Power: closure makes repetition possible
A closed single-valued transformation can be applied again to its own output. Apply Alpha (the Caesar shift) twice: A becomes B, B becomes C; net effect A → C. Applied across the alphabet, the double application is itself a transformation — the square, T². Triple application is T³, the cube. Higher powers similarly.
Finding T² doesn’t require rewriting the whole table. There’s an algebraic shortcut, elimination. Given T: n′ = n + 1, the second application is n″ = n′ + 1. Substitute: n″ = (n + 1) + 1 = n + 2. So T²: m′ = m + 2. The notation change from n to m is cosmetic — just to keep operand and transform from getting confused.
A subtler example: T: n′ = 2n − 3. Then n″ = 2n′ − 3 = 2(2n − 3) − 3 = 4n − 9. So T²: m′ = 4m − 9. Three applications: n‴ = 2n″ − 3 = 2(4n − 9) − 3 = 8n − 21. So T³: m′ = 8m − 21.
Repeat the trick to get any power. The cybernetic point: closure is what makes the question “what does the system do after many steps?” even askable. Without closure the question is malformed — the machine jams.
Product: combining different transformations
Two different transformations, applied in sequence, also yield a transformation. Apply T to b, get T(b). Apply U to that, get U(T(b)). This composed transformation is the product, written UT (read right-to-left: T first, then U).
Order matters. UT and TU are generally different transformations. Composing skin-darkening with photographic exposure in one order is not the composition in the other order. This non-commutativity is structural — it shows up everywhere a system has multiple regulators or layered controls. Two interventions applied in opposite orders can produce different outcomes from the same starting state.
The product UT may not even exist: if some transform produced by T isn’t in U’s operand set, the composition is undefined at that point. Same closure principle, generalized to two transformations.
Kinematic graph: dynamics made visible
So far everything has been algebraic — tables, formulas, matrices. The final move of the chapter is visual, and it changes what you can see.
Take a closed transformation. Draw each operand as a node. Draw an arrow from A to B if and only if A → B in one step. The picture is the kinematic graph.
Example. Take
U: A B C D E
D A E D D
Apply U to C: get E. Apply again: E → D. Apply again: D → D. The series is C, E, D, D, D, … — D forever. Apply U to A: A, D, D, D, … — same fate. Drawn as a graph:
C → E → D ← A ← B
with D having an implicit self-loop. Every starting state in this graph eventually arrives at D and stays there.
That property — every starting state eventually arrives at one specific resting state — is invisible in the original table. It’s instantly visible in the graph. Now consider a more complex transformation:
The graph fragments into three components. Some chains end at states that loop back to themselves (the fixed point H). Some end at cycles of two or more states that the system circulates through indefinitely (the 3-cycle A→D→I→A and the 2-cycle E↔Q). Each connected component is a basin: the set of starting states that all drain into one attractor. The image is a watershed map. Drop a representative point anywhere on the country, and the basins tell you which sea it ends up in.

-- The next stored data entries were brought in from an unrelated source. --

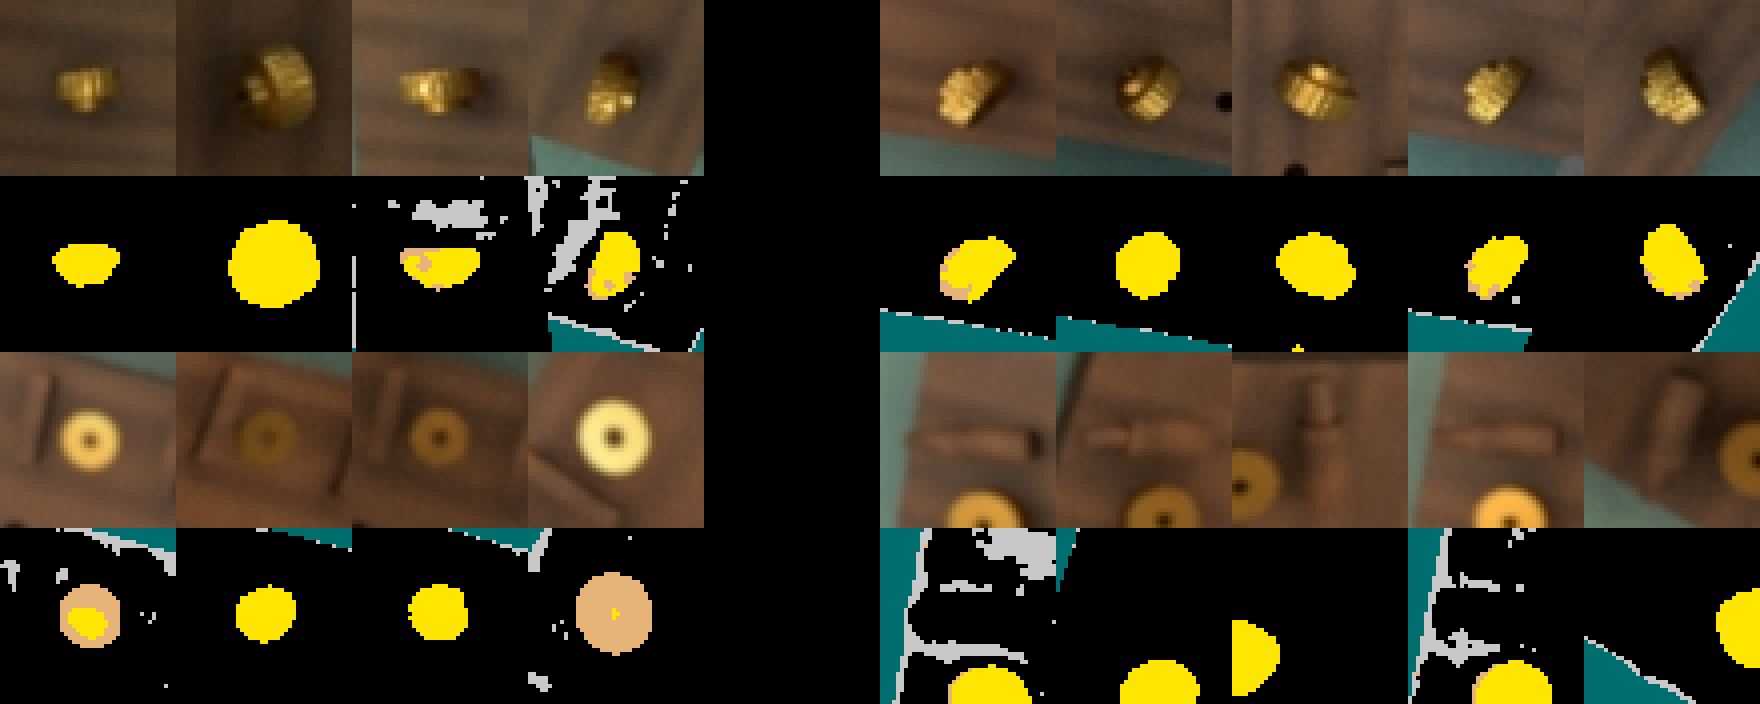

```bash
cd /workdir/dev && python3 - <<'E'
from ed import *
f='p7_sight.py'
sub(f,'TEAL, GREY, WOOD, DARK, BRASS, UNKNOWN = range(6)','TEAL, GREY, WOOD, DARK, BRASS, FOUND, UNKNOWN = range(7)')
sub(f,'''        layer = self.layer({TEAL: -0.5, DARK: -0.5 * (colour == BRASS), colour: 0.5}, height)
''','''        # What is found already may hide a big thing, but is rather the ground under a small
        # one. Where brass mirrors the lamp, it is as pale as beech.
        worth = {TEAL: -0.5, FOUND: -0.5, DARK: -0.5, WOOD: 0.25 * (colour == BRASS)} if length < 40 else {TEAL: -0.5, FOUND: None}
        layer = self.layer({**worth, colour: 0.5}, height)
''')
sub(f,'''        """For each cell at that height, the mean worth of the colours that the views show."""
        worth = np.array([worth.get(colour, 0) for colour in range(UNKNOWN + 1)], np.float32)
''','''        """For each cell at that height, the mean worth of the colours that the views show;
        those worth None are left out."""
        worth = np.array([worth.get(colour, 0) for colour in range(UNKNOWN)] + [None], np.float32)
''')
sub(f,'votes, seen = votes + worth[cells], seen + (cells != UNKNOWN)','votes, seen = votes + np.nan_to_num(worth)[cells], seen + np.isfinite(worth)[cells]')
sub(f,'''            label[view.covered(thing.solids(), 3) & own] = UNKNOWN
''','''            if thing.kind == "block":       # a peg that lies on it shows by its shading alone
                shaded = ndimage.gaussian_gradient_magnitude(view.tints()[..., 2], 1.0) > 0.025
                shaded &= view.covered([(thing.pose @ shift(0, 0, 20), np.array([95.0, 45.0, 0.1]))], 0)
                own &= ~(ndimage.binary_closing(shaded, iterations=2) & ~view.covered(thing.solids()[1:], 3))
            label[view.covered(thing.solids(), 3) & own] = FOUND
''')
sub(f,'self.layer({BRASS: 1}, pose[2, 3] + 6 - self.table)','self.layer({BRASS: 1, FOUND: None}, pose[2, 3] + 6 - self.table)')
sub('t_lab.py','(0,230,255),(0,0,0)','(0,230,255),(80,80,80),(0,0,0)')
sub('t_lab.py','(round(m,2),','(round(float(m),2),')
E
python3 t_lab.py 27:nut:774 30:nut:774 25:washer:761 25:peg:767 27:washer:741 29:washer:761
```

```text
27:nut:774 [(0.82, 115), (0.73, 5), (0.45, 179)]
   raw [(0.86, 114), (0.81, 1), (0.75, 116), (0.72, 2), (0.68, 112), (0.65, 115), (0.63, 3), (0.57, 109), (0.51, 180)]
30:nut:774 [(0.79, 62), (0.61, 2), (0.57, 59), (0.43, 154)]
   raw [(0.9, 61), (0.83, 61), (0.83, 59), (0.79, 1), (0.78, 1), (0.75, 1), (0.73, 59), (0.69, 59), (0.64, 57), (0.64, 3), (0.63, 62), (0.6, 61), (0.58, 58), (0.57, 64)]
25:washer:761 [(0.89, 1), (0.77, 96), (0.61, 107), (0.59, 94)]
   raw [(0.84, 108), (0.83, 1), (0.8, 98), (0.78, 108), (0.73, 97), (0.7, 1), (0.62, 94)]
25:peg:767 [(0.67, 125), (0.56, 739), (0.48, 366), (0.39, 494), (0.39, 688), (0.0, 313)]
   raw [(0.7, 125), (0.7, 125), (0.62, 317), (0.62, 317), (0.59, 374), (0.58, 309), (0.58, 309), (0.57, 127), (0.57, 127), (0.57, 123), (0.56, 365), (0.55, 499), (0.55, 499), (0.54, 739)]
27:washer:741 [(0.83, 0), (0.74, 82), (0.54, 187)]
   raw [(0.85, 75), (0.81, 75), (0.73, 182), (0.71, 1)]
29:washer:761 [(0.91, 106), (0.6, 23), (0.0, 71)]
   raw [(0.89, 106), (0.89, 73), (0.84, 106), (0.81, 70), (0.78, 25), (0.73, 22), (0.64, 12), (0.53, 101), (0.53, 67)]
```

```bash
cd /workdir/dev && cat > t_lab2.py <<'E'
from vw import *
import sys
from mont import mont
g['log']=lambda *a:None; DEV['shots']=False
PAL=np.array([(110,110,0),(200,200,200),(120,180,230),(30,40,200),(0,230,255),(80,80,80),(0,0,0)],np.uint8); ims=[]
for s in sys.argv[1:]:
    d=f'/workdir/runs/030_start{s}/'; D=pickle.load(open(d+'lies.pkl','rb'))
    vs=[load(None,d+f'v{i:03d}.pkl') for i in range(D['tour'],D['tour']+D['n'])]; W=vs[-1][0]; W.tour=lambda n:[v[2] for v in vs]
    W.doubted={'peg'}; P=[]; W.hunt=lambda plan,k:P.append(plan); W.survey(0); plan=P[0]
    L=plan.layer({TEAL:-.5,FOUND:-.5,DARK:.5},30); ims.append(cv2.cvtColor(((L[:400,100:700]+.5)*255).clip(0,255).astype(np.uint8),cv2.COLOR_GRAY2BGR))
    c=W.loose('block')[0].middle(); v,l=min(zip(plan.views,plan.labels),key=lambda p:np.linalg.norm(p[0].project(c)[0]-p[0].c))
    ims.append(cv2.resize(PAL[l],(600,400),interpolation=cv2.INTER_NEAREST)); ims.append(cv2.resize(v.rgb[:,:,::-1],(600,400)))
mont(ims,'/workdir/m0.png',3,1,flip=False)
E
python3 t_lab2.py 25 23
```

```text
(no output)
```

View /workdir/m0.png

This is the chapter’s payoff. The algebraic vocabulary — operand, transform, closure, power, product — was built so we could describe repeated change precisely. The kinematic graph reveals what the algebra is describing: dynamics have shape. Some shapes funnel everything toward fixed points. Some trap states in cycles. Some have multiple basins that never communicate.
The word for whether a basin’s endpoint is reached and stayed at — and what makes some endpoints “endpoints” rather than transients — is stability. That’s Chapter 5.